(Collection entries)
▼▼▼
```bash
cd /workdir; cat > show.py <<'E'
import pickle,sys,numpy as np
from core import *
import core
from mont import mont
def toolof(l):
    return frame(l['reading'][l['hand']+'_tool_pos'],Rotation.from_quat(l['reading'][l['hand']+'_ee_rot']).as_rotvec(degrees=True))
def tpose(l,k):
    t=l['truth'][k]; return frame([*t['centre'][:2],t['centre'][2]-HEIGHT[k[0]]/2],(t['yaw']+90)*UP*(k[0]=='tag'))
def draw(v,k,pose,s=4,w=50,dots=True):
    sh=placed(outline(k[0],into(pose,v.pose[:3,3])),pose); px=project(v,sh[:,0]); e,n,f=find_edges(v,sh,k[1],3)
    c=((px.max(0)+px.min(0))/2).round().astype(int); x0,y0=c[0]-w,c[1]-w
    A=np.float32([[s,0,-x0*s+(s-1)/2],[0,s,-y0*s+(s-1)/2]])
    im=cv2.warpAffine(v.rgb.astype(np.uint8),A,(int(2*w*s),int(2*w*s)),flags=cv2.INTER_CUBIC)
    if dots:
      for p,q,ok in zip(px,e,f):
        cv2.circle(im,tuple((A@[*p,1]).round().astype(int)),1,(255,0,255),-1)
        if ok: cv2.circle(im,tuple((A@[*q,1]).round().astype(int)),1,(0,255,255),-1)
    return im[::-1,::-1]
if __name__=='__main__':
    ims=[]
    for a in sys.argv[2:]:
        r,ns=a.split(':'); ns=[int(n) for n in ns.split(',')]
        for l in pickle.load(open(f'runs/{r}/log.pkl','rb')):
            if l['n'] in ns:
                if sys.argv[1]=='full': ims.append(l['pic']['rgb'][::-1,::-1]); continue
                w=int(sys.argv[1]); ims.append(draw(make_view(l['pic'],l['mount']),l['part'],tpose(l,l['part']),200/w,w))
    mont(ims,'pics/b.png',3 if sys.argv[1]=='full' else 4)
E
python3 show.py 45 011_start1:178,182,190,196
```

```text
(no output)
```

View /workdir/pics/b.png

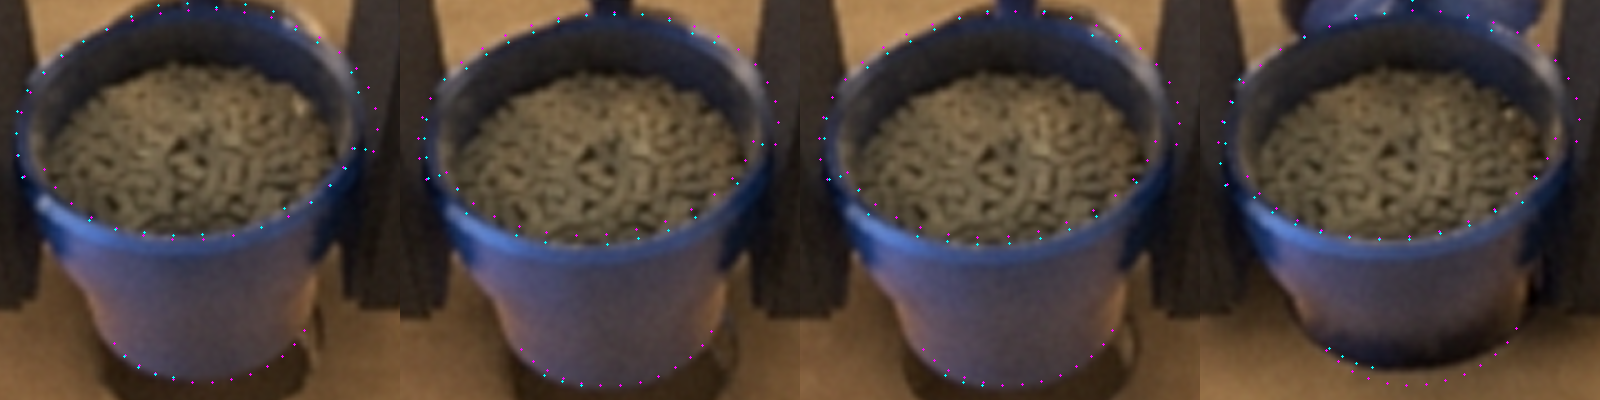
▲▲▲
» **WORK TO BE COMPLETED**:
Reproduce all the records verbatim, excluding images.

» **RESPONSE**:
```bash
cd /workdir; cat > show.py <<'E'
import pickle,sys,numpy as np
from core import *
import core
from mont import mont
def toolof(l):
    return frame(l['reading'][l['hand']+'_tool_pos'],Rotation.from_quat(l['reading'][l['hand']+'_ee_rot']).as_rotvec(degrees=True))
def tpose(l,k):
    t=l['truth'][k]; return frame([*t['centre'][:2],t['centre'][2]-HEIGHT[k[0]]/2],(t['yaw']+90)*UP*(k[0]=='tag'))
def draw(v,k,pose,s=4,w=50,dots=True):
    sh=placed(outline(k[0],into(pose,v.pose[:3,3])),pose); px=project(v,sh[:,0]); e,n,f=find_edges(v,sh,k[1],3)
    c=((px.max(0)+px.min(0))/2).round().astype(int); x0,y0=c[0]-w,c[1]-w
    A=np.float32([[s,0,-x0*s+(s-1)/2],[0,s,-y0*s+(s-1)/2]])
    im=cv2.warpAffine(v.rgb.astype(np.uint8),A,(int(2*w*s),int(2*w*s)),flags=cv2.INTER_CUBIC)
    if dots:
      for p,q,ok in zip(px,e,f):
        cv2.circle(im,tuple((A@[*p,1]).round().astype(int)),1,(255,0,255),-1)
        if ok: cv2.circle(im,tuple((A@[*q,1]).round().astype(int)),1,(0,255,255),-1)
    return im[::-1,::-1]
if __name__=='__main__':
    ims=[]
    for a in sys.argv[2:]:
        r,ns=a.split(':'); ns=[int(n) for n in ns.split(',')]
        for l in pickle.load(open(f'runs/{r}/log.pkl','rb')):
            if l['n'] in ns:
                if sys.argv[1]=='full': ims.append(l['pic']['rgb'][::-1,::-1]); continue
                w=int(sys.argv[1]); ims.append(draw(make_view(l['pic'],l['mount']),l['part'],tpose(l,l['part']),200/w,w))
    mont(ims,'pics/b.png',3 if sys.argv[1]=='full' else 4)
E
python3 show.py 45 011_start1:178,182,190,196
```

```text
(no output)
```

View /workdir/pics/b.png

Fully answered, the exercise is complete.